Museum in Hazaribagh, India

Sanskriti Museum & Art Gallery, Hazaribagh was founded by Bulu Imam in 1991, after he discovered the first rockart of Hazaribagh district at Isco, subsequently bringing to light over dozen meso-chalcolithic rockarts, including the prehistoric archaeology of the North Karanpura Valley in Jharkhand.

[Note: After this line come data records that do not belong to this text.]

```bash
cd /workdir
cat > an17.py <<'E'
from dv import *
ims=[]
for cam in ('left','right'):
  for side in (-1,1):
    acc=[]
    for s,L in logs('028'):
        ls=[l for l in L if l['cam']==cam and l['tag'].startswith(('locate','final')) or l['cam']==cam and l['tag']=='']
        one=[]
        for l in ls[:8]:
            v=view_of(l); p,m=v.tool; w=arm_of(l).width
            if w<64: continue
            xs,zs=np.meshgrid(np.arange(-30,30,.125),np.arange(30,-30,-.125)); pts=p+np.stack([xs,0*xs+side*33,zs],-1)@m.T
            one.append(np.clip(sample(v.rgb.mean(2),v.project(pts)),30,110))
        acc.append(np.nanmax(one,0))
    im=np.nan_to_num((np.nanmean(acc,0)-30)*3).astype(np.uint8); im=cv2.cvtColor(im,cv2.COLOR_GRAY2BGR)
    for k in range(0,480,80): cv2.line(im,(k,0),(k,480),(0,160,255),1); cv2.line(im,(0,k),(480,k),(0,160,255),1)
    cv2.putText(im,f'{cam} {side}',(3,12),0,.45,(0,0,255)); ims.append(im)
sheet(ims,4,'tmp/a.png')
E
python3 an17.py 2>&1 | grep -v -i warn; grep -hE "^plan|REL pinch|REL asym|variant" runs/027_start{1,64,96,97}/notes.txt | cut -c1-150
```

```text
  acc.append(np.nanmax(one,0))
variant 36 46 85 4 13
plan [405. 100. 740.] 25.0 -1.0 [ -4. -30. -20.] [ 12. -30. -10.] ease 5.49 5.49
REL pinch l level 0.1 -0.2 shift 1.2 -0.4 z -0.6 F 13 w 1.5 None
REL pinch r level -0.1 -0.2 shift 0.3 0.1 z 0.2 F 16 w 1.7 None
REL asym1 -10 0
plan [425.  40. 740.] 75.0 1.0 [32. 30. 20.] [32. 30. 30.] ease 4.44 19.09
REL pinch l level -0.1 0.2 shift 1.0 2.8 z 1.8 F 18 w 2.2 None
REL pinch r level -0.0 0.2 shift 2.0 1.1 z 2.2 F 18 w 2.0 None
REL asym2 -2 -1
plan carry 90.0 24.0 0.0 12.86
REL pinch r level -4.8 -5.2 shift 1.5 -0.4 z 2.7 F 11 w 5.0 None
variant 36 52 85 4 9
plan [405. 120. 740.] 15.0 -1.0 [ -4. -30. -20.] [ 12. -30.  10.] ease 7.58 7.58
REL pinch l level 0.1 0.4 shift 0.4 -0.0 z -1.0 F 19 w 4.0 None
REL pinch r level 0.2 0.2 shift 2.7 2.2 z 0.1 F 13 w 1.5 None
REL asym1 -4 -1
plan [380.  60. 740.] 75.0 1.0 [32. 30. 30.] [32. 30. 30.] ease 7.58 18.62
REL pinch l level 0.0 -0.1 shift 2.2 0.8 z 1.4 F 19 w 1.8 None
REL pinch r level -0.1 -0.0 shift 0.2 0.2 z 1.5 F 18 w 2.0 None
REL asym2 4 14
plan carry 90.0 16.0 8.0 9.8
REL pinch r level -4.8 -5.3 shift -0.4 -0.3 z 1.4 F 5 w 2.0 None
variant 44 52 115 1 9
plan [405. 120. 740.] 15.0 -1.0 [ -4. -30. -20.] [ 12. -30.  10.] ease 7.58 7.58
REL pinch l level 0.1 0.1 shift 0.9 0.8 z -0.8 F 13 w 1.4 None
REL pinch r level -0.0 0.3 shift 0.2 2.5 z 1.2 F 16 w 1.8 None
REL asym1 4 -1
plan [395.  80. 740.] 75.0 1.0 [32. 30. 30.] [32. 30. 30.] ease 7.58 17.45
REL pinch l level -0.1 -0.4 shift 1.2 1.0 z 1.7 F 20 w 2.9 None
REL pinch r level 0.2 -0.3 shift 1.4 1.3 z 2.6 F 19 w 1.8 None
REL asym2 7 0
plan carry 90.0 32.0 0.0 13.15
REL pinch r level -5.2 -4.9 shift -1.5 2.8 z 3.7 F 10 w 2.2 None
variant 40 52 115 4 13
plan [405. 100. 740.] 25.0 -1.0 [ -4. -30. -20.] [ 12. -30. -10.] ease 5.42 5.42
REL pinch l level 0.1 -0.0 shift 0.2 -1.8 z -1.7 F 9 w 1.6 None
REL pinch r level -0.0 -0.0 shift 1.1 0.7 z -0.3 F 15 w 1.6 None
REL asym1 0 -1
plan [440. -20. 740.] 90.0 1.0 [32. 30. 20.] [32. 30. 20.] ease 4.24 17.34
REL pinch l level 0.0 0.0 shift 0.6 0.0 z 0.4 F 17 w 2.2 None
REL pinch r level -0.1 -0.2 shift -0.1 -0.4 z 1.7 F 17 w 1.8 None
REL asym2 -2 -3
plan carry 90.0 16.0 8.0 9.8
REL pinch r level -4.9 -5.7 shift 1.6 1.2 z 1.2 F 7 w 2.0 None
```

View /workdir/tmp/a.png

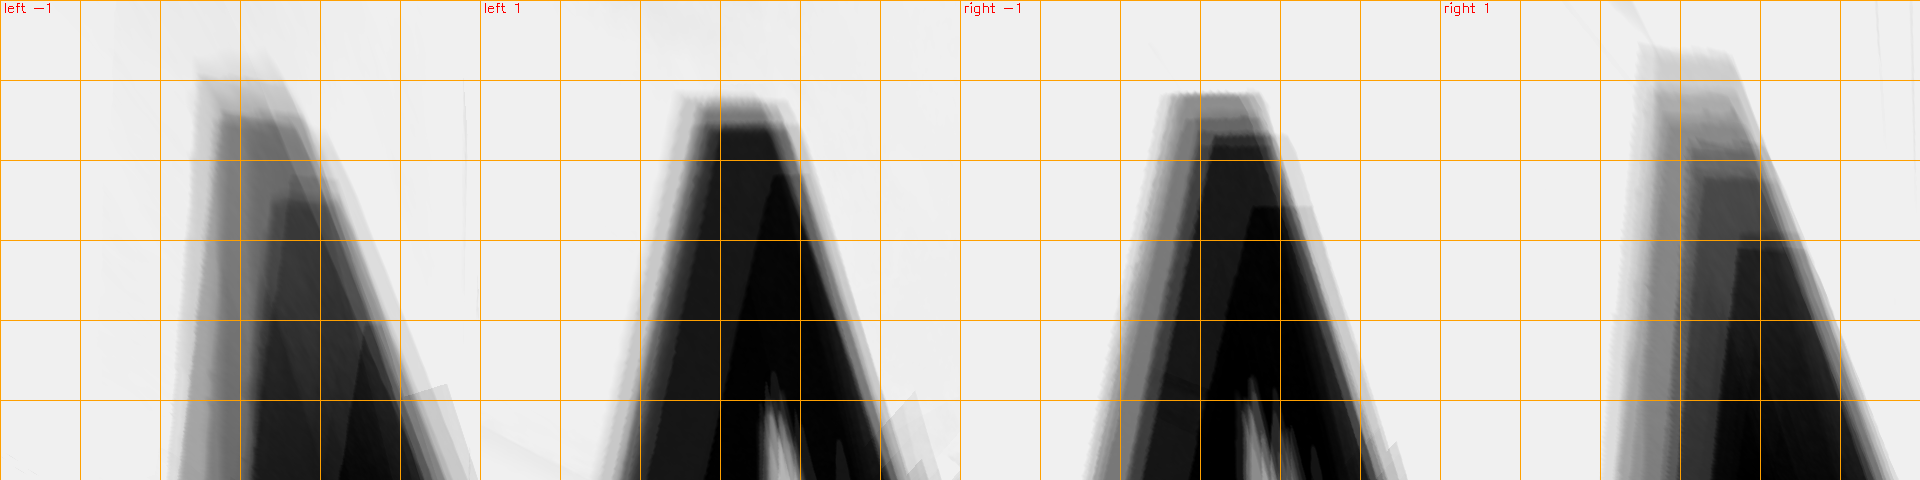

The Sanskriti museum displays a comprehensive collection of Palaeolithic to Neolithic stone tools, microliths, and bronze to Iron Age artifacts, including potteries and Buddhist antiquities from around the Hazaribagh region. It also has an ethnological gallery dedicated to the Birhors, Santhals, and Oraons along with monographs compiled on their Life, Folklore, Songs, Ethnobotany, available in the museum research archives, and library. It also has a gallery of local crafts and textile, and an art gallery over about 200 Khovar (marriage art) and Sohrai (harvest art) paintings of Hazaribagh exhibited and displayed.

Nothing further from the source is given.